En marchant, je me suis demandé comment expliquer ma venue. C'était quelque peu étrange de se rendre chez quelqu'un que l'on ne connaît pas. De plus, le numéro pourrait être incorrect, une blague d'un goût douteux, ou cette prétendue « Gabrielle » pourrait ne pas être la fille de la Gare. Peut-être était-elle une parfaite inconnue, et il était possible qu'elle n'ait jamais consenti à ce que son numéro soit donné à quelqu'un comme moi. Mon esprit était en proie à d'innombrables hypothèses et conjectures. Néanmoins, je me suis finalement retrouvé devant la porte, où le nom « G. Desvignes » était inscrit sur le bouton de l'interphone.

J'hésitais. Avant de me décider, j'ai allumé une clope. Je parcourais la rue du regard. Ce n'était pas une artère très fréquentée aussi bizarre que cela puisse paraître étant donné que c'était à deux pas de la place de la Bastille. Cela ne me rassurait pas. Le simple fait d'imaginer le tête-à-tête avec cette fille me rendait anxieux.

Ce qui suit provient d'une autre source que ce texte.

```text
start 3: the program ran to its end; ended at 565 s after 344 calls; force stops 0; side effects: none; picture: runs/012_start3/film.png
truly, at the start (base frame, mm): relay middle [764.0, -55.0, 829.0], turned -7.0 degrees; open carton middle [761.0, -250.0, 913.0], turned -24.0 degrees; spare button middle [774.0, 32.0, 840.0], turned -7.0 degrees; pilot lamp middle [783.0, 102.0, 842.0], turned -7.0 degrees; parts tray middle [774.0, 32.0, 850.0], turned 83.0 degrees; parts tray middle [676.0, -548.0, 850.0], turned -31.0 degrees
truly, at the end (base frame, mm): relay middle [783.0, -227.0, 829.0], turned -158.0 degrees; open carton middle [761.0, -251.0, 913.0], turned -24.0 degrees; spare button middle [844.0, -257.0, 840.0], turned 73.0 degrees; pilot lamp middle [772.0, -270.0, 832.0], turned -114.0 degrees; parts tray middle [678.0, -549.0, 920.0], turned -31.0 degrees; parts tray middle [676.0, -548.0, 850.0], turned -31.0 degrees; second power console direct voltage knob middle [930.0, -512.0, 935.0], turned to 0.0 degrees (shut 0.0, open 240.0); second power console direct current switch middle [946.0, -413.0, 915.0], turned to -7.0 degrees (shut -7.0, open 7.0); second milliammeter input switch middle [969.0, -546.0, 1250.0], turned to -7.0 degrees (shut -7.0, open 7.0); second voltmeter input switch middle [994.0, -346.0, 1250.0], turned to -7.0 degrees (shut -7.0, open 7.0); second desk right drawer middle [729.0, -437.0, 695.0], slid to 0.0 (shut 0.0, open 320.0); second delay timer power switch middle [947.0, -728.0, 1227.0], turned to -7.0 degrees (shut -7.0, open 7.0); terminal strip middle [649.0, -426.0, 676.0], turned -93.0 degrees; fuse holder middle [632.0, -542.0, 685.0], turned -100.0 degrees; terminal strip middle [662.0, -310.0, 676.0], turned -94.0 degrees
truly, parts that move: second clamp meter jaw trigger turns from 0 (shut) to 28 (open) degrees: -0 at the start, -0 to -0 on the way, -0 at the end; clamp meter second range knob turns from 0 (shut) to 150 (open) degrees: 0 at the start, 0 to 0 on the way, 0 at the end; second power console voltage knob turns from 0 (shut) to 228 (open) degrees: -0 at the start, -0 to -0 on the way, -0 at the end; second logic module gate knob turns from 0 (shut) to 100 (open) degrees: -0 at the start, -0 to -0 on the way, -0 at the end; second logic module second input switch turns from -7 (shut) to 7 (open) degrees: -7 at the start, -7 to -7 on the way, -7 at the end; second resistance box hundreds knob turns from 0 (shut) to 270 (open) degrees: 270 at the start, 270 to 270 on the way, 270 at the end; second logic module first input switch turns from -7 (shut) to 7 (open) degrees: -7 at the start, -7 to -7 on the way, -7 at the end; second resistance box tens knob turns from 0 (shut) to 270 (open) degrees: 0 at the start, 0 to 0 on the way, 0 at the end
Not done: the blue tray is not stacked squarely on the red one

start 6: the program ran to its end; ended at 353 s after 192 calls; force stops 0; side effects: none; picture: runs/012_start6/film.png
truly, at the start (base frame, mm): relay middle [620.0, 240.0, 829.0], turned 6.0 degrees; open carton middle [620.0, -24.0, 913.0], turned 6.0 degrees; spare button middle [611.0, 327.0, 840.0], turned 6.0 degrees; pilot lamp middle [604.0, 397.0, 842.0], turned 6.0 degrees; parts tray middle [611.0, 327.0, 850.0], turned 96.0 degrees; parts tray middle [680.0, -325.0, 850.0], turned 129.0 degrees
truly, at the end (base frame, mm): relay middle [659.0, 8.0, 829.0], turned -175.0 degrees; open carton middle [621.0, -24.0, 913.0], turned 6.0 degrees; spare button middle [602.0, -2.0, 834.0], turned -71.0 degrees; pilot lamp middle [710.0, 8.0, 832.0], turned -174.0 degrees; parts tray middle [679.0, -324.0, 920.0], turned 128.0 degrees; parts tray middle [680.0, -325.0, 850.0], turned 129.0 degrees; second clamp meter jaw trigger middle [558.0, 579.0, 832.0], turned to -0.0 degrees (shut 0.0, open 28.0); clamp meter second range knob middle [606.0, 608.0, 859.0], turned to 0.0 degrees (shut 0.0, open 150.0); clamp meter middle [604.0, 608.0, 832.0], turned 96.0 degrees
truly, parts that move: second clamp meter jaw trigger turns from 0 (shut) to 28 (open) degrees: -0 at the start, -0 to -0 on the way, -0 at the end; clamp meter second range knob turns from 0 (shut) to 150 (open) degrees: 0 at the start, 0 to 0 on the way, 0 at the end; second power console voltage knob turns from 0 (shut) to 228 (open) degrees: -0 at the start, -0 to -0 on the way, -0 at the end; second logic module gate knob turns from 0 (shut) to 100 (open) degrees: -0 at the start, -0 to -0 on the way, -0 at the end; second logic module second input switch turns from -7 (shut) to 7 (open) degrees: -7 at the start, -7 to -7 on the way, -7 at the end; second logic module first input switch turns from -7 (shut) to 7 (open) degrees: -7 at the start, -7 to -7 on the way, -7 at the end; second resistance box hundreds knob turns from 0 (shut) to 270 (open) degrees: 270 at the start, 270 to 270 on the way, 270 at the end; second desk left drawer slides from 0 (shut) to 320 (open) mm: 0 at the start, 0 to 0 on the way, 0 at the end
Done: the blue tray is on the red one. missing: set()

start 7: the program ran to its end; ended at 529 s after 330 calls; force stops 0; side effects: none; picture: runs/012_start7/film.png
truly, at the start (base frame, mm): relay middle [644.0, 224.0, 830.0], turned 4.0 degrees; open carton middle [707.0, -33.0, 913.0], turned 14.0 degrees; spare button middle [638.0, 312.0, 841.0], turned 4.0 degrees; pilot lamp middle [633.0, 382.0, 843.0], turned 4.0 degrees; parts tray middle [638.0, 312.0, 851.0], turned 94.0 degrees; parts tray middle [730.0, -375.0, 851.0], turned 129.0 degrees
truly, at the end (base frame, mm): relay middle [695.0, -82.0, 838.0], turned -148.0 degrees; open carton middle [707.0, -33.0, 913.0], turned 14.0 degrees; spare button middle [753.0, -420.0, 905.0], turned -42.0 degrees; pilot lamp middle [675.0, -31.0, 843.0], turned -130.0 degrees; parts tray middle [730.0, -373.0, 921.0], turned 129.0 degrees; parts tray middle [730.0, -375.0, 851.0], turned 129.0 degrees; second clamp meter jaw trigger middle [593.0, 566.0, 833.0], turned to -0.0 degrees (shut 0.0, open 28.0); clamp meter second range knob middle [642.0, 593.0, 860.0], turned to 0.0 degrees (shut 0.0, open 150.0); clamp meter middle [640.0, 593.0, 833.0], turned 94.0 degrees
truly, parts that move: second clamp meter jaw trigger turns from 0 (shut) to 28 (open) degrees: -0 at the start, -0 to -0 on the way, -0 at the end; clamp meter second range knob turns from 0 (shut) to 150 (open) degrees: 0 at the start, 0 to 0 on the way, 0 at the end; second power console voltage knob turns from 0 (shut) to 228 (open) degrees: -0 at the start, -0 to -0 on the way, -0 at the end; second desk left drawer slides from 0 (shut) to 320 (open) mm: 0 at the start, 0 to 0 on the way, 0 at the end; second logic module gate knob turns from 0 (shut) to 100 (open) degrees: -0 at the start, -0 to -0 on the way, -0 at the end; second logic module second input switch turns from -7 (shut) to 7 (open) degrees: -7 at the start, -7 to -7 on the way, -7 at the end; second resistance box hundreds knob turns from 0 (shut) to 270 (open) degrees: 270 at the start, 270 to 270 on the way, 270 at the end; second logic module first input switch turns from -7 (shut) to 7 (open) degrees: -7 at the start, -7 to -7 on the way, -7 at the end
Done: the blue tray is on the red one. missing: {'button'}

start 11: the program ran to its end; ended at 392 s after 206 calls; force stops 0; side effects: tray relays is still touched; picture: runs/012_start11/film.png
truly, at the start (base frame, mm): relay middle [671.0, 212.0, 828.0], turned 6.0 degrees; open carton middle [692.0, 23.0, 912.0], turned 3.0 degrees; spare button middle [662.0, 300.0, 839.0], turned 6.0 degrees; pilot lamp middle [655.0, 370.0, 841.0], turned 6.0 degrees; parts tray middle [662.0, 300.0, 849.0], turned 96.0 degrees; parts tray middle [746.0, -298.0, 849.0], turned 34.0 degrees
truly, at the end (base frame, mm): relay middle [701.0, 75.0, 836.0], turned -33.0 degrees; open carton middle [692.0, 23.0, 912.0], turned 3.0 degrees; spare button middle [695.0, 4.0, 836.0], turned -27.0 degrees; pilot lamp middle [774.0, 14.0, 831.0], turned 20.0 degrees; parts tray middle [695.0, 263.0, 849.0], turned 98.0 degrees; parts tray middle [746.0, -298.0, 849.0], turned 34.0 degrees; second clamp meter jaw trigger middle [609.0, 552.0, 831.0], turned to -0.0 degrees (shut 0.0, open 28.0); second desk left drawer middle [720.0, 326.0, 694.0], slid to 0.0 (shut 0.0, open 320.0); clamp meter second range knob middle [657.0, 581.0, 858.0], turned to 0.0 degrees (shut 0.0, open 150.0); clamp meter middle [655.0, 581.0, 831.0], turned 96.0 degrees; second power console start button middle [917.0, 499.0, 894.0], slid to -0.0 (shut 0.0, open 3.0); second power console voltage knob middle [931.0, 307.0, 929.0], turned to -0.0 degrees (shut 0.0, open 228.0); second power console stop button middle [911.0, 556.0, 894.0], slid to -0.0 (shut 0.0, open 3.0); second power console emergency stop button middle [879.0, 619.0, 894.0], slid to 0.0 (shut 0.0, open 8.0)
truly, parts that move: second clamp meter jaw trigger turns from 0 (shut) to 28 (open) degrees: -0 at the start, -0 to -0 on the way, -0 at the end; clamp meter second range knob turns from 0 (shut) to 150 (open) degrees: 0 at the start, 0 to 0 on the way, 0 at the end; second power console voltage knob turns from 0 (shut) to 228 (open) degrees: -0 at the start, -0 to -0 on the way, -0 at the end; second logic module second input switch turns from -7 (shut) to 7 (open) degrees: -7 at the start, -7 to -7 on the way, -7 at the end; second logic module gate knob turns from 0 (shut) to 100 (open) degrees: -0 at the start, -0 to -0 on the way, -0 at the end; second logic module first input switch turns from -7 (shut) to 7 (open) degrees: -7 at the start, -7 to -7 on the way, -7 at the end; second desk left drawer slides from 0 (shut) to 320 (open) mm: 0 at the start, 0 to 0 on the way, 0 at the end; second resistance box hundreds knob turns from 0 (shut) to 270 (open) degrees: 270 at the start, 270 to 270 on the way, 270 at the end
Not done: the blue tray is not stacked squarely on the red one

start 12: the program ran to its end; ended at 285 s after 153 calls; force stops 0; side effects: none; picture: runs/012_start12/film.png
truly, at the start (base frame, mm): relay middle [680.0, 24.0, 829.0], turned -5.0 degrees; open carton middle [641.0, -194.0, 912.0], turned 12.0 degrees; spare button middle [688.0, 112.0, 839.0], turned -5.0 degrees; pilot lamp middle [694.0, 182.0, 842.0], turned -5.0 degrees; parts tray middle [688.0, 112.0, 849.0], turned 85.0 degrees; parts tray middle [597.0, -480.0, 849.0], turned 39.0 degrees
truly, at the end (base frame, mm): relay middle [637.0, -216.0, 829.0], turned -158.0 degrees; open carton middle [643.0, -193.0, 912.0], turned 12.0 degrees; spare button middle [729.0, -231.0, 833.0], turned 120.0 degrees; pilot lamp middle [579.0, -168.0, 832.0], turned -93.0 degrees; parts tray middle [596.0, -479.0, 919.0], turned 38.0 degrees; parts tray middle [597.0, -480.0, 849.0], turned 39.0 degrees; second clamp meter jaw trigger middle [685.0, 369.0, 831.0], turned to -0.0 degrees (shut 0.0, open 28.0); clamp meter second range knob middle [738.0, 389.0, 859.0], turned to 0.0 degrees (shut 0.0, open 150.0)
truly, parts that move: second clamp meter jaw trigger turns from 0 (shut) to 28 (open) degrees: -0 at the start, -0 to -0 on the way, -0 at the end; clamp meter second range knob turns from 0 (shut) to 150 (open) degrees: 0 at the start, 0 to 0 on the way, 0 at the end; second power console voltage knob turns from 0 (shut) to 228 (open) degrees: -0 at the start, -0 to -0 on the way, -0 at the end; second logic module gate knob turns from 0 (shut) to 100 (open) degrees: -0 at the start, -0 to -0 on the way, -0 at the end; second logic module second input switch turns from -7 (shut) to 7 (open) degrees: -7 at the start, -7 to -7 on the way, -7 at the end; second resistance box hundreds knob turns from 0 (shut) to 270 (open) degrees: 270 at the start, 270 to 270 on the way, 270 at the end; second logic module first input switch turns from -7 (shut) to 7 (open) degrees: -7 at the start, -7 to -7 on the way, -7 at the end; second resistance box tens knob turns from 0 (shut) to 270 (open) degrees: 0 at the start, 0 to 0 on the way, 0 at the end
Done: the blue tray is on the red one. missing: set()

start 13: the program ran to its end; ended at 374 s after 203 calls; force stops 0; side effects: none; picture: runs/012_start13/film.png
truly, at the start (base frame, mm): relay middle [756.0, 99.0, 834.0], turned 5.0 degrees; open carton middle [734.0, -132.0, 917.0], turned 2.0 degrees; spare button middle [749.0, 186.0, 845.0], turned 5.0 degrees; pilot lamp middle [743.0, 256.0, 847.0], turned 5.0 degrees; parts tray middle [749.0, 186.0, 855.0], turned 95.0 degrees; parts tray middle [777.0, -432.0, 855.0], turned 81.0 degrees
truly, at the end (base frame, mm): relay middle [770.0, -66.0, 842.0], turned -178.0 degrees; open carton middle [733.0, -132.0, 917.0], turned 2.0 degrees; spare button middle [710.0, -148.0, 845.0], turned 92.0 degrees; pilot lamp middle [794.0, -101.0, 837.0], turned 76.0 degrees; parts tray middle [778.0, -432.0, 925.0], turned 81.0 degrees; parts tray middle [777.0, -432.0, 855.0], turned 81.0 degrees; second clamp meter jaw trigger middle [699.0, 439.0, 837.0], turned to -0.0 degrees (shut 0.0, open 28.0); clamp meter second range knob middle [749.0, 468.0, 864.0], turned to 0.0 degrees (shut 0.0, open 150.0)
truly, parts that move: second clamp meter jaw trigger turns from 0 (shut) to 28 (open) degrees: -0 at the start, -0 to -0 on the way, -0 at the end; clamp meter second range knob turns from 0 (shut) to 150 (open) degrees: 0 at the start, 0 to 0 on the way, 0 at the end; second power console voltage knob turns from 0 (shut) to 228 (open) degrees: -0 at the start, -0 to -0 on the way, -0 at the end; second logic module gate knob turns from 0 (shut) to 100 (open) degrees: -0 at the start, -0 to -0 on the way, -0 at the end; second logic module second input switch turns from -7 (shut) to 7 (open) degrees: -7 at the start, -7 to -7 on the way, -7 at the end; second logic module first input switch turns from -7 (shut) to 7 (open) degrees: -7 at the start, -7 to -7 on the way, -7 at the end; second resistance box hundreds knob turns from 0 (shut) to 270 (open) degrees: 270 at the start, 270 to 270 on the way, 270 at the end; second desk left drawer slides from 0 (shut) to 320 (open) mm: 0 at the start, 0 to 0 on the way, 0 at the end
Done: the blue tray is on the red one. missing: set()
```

Je levais les yeux sur l'immeuble et je cherchais des yeux un indice qui pourrait me dire si, parmi les fenêtres qui donnaient sur la rue, celle d'une certaine Gabrielle en faisait partie. Peut-être m'avait-elle déjà repéré, cachée derrière le reflet d’une vitre ou l'opacité d'un rideau.

J'ai secoué la tête pour évacuer cette pensée. J'étais vraiment un gamin. Je n'avais jamais été à l'aise, ne serait-ce qu’avec l'idée du beau sexe, et les années passant, malgré le fait que, sur les apparences, d'aucuns m'enviaient ma manière de l'aborder, rien ne s'était arrangé. J'expliquais cela par l'écho éternel de ma première fois plutôt castratrice avec celle que l'on a coutume d'appeler le « premier amour ». La vérité était que l'élue avait été un animal blessé, oscillant entre une attitude hautaine, et un comportement complètement balisé par une éducation trop stricte, inculquée par le couple d'instituteurs le plus rétrograde que j'avais eu l'occasion de connaître. Autant dire que l’expérience ne fut pas une grande réussite. Mais toutes ces considérations étaient hors sujet et bien entendu, une simple excuse à ma timidité maladive. La distorsion des choses faisait qu'on me prêtait pourtant l'image d'un garçon plutôt hardi en la matière.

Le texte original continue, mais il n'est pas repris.